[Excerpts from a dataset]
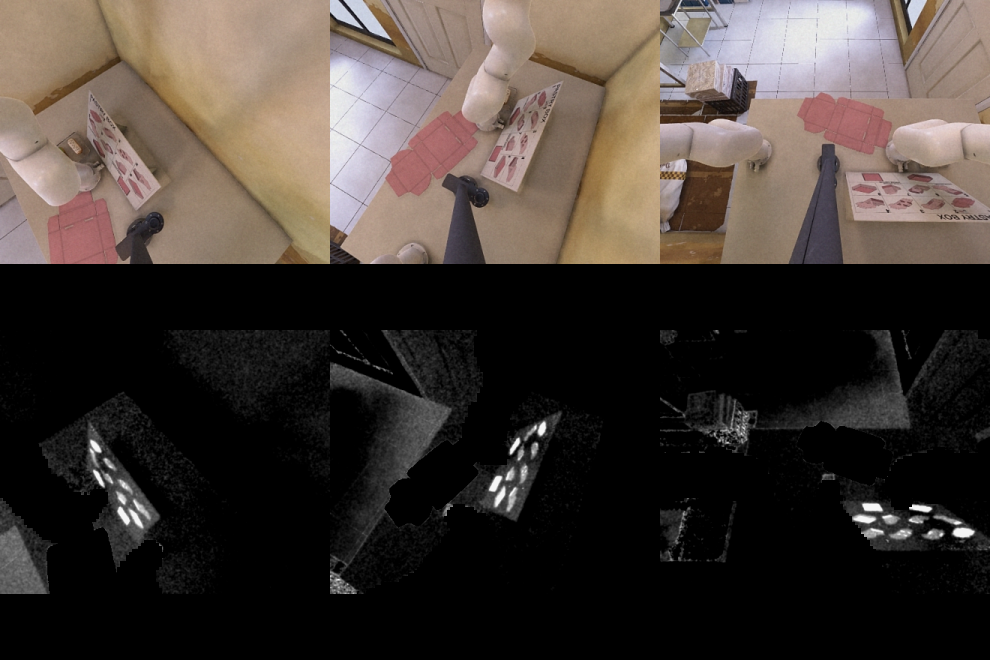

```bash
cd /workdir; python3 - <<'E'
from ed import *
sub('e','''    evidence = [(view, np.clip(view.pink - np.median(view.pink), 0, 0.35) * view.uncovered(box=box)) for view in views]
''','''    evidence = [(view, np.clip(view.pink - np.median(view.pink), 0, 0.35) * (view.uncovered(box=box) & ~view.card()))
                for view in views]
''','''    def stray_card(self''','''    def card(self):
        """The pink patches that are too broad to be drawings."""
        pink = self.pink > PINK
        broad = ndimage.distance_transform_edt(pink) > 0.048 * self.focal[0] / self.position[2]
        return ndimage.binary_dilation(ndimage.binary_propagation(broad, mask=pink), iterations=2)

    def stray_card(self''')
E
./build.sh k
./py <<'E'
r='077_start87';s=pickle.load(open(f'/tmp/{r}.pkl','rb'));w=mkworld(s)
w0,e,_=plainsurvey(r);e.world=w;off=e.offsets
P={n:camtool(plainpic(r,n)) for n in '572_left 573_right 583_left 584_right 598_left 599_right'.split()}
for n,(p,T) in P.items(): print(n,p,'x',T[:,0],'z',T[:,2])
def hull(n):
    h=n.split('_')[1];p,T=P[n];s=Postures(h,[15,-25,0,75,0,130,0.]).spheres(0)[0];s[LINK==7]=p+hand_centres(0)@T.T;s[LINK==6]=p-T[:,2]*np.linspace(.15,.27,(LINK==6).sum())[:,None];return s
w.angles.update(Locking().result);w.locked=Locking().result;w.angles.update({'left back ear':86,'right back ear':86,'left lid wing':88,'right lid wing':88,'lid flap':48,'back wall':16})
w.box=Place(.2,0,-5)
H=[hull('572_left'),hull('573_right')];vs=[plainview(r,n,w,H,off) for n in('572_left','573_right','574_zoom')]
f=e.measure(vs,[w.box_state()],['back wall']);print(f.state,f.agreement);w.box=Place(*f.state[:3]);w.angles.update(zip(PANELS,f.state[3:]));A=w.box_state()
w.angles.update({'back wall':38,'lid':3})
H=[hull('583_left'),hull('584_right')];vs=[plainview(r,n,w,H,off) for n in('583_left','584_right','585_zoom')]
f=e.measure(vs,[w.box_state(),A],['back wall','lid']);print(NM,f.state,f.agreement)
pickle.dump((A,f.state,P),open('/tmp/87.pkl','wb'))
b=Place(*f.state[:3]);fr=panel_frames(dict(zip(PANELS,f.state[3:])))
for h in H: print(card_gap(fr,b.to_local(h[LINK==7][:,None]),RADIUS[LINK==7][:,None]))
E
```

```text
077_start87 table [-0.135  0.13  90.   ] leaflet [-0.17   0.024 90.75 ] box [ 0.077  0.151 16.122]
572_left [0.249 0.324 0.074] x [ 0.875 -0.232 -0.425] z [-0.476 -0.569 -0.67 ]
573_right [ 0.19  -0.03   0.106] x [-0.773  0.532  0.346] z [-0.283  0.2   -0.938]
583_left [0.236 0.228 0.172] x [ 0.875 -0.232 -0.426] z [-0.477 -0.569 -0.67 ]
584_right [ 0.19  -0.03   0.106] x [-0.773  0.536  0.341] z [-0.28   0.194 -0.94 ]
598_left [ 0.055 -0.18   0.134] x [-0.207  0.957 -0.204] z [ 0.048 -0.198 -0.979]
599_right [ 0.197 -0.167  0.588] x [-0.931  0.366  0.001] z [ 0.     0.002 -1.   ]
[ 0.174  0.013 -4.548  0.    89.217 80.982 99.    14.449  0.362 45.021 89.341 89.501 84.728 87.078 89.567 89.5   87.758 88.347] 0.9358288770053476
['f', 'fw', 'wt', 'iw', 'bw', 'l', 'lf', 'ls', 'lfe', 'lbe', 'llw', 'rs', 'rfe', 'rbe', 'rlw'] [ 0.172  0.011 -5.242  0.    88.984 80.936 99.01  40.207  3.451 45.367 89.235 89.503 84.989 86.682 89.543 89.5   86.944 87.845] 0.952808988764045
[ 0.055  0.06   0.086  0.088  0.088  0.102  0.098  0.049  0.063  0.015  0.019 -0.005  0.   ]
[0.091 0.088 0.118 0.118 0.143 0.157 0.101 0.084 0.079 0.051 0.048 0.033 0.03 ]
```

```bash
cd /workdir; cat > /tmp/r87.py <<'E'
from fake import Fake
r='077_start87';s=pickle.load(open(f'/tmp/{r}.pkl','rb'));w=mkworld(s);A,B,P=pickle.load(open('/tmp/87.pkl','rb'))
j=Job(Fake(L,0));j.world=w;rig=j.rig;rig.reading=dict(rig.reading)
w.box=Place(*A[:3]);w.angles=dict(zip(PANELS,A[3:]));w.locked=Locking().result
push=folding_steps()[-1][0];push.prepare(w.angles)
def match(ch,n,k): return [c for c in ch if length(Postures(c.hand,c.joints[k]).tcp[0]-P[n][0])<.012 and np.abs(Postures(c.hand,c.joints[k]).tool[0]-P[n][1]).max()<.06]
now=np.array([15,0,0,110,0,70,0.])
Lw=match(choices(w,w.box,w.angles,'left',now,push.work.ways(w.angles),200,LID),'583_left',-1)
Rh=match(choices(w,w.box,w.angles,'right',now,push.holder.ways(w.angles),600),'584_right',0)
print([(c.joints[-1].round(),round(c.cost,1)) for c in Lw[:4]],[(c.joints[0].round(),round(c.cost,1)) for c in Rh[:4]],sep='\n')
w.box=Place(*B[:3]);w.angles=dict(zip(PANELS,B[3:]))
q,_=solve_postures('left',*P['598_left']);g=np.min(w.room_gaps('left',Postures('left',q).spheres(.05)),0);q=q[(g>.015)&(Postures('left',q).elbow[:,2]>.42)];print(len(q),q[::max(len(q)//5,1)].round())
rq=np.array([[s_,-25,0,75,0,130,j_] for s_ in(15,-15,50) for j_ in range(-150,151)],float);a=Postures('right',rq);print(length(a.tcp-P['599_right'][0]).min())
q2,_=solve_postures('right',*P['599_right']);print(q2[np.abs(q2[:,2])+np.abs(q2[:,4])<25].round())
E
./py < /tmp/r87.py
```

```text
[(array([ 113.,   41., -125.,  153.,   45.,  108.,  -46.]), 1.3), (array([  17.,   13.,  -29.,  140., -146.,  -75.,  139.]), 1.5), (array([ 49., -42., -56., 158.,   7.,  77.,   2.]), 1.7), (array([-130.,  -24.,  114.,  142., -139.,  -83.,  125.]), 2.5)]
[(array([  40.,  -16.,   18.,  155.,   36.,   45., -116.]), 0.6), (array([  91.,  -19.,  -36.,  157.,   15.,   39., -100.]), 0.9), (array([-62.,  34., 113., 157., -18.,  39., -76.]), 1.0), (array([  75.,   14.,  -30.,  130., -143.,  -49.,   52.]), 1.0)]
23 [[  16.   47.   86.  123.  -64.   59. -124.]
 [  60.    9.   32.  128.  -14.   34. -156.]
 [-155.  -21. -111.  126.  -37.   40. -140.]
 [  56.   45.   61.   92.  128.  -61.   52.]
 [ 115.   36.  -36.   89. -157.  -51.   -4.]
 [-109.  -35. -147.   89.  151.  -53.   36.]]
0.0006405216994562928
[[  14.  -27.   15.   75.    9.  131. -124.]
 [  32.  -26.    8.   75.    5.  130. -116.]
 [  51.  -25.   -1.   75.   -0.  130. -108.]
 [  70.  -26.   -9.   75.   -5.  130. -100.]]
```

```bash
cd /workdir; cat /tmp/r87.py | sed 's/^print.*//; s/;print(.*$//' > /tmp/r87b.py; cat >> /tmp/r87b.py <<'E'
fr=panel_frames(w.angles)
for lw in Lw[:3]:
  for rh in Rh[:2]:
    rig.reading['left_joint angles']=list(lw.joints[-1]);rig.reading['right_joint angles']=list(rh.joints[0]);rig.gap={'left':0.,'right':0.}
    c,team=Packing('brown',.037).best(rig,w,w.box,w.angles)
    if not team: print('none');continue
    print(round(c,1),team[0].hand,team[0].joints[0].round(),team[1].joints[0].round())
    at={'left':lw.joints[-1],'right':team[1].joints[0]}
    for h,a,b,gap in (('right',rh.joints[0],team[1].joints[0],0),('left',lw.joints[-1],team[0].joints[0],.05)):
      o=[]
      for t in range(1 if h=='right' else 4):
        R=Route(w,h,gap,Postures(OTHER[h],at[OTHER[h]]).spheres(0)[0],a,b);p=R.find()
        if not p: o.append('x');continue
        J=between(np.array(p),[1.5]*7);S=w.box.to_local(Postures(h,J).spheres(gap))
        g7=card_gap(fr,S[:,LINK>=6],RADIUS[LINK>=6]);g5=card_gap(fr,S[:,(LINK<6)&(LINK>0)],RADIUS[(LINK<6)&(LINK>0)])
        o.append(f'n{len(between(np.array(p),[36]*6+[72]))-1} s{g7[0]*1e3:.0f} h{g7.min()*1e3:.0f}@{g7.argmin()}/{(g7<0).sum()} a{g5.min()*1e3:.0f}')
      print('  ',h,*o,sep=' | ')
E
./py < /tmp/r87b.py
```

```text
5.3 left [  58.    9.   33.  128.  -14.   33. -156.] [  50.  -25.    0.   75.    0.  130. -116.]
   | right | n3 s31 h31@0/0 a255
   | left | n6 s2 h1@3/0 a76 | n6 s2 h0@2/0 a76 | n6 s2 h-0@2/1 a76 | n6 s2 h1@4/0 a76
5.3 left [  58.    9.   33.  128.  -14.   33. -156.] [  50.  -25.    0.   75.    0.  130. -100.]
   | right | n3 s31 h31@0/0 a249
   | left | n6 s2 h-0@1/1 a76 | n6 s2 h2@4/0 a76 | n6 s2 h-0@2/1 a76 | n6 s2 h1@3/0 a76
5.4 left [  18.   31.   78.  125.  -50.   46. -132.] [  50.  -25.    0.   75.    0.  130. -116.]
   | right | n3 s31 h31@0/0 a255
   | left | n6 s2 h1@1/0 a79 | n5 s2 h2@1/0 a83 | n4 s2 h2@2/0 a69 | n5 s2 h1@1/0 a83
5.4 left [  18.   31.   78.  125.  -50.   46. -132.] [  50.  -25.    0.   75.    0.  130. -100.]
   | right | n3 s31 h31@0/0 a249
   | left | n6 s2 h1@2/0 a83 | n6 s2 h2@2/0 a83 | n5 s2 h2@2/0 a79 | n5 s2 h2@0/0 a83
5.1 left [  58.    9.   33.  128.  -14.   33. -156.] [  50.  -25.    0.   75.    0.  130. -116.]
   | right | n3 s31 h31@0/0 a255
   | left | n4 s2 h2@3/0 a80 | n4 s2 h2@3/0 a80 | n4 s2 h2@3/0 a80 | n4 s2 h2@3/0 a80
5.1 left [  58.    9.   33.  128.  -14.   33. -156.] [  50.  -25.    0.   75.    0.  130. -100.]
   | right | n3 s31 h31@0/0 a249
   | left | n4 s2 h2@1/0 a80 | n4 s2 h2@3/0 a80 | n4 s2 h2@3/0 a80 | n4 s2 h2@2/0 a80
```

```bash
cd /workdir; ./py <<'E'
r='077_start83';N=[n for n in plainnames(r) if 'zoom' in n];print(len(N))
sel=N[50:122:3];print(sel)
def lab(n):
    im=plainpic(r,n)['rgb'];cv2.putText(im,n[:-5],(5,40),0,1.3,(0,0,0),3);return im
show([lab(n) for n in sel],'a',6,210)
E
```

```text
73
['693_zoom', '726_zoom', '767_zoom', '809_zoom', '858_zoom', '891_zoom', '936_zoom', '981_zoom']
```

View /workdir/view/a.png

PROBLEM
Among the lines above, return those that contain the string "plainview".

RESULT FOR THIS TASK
H=[hull('572_left'),hull('573_right')];vs=[plainview(r,n,w,H,off) for n in('572_left','573_right','574_zoom')]
H=[hull('583_left'),hull('584_right')];vs=[plainview(r,n,w,H,off) for n in('583_left','584_right','585_zoom')]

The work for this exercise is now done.